Most micromobility operators will be laser focused on the unit price economics of their operation – or the cost per customer trip that any platform facilitates. A large slice of that cost stems from insurance for both the general liability cover needed to protect the platform itself from claims such as negligence and third-party damage, but also protection – where it’s required by the regulators – for rider liability.
For platforms, those insurance costs can be a barrier to much needed growth. In London, for example, where micromobility providers participating in the ongoing rental e-scooter trials are obliged to provide rider liability cover, it can be more expensive for someone to travel using an e-scooter than it is to take a comparable trip by bus or tube. The majority of that cost is driven by insurance, so if a business can reduce its insurance cost, then it can lower the cost per trip and make its service accessible to more people; driving up market share, revenues, and ultimately delivering better profitability for the platform.
Scaling up to lower insurance unit costs
One of the obvious ways to lower insurance unit cost is to scale up an operation.
In the UK, micromobility platforms participating in the e-scooter trials must carry unlimited third-party motor liability. Depending on the local municipalities, they also may be required to buy other insurance to protect their customers, such as personal accident cover. Others, in order to differentiate themselves in this competitive market, may also buy products beyond the mandated minimum covers.

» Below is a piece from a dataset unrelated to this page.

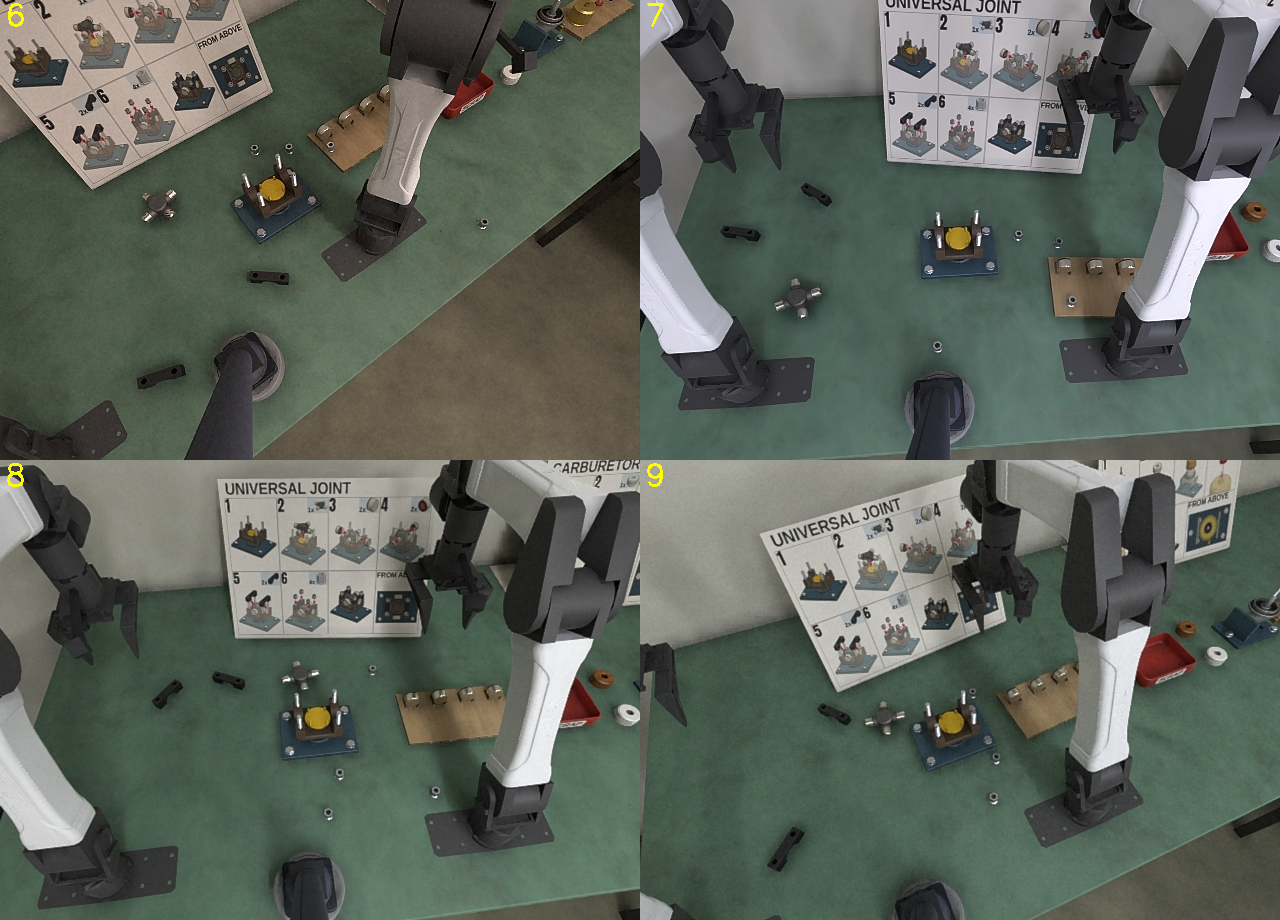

There is always a minimum premium at the corporate level that an individual platform will pay. Whether the operator is running 20 e-scooters or 20,000, there is still a minimum amount it will have to pay, which will be divided by the overall exposure. By getting more e-scooters on the road, there will be more risk exposure for a platform, but there are economies of scale in having that bigger risk pool. It is one of the reasons why the market is dominated by larger platforms rather than a proliferation of smaller outfits.
Total cost of risk
Aside from scale, an aspiration for most operators, it is vital for businesses to look at their total cost of risk, which will include the general liability cover every platform will need to consider in order to protect their balance sheet, as well as areas like administrating any claims.
It makes little sense to only focus on, for example, trying to save 20% on premium in a challenging insurance market when overall risk costs could be reduced by 30% if claims were managed in a better way.
This is where a proactive approach to risk management could also bring dividends in controlling insurance premium costs in an inflationary period, or even helping to reduce them. Having the right processes and procedures in place means that if there is an issue with an e-bike or e-scooter, a business can show an insurer a key timeline of how it has identified these key risk exposures – such as brake failures – and has taken steps to mitigate them. This approach will make insurance underwriters feel more comfortable about covering the risk and may result in premium savings.
The value of good data
Another way of making underwriters feel more comfortable is to provide them with plenty of the right data. Underwriters love data and the more detailed and granular data (both historical and current) a platform can provide in terms of how many rides have been taken, what time of day, how long they were, and what kind of roads were travelled on, then all the better. A good data sharing agreement with an underwriter that operates, not just when taking out a policy, but throughout the policy period goes a long way to building and maintaining an ongoing relationship. The fewer assumptions an underwriter has to make about a risk, the more likely the premiums charged will accurately reflect the risk exposure being presented and the cover afforded to the platform is tailored to their individual needs.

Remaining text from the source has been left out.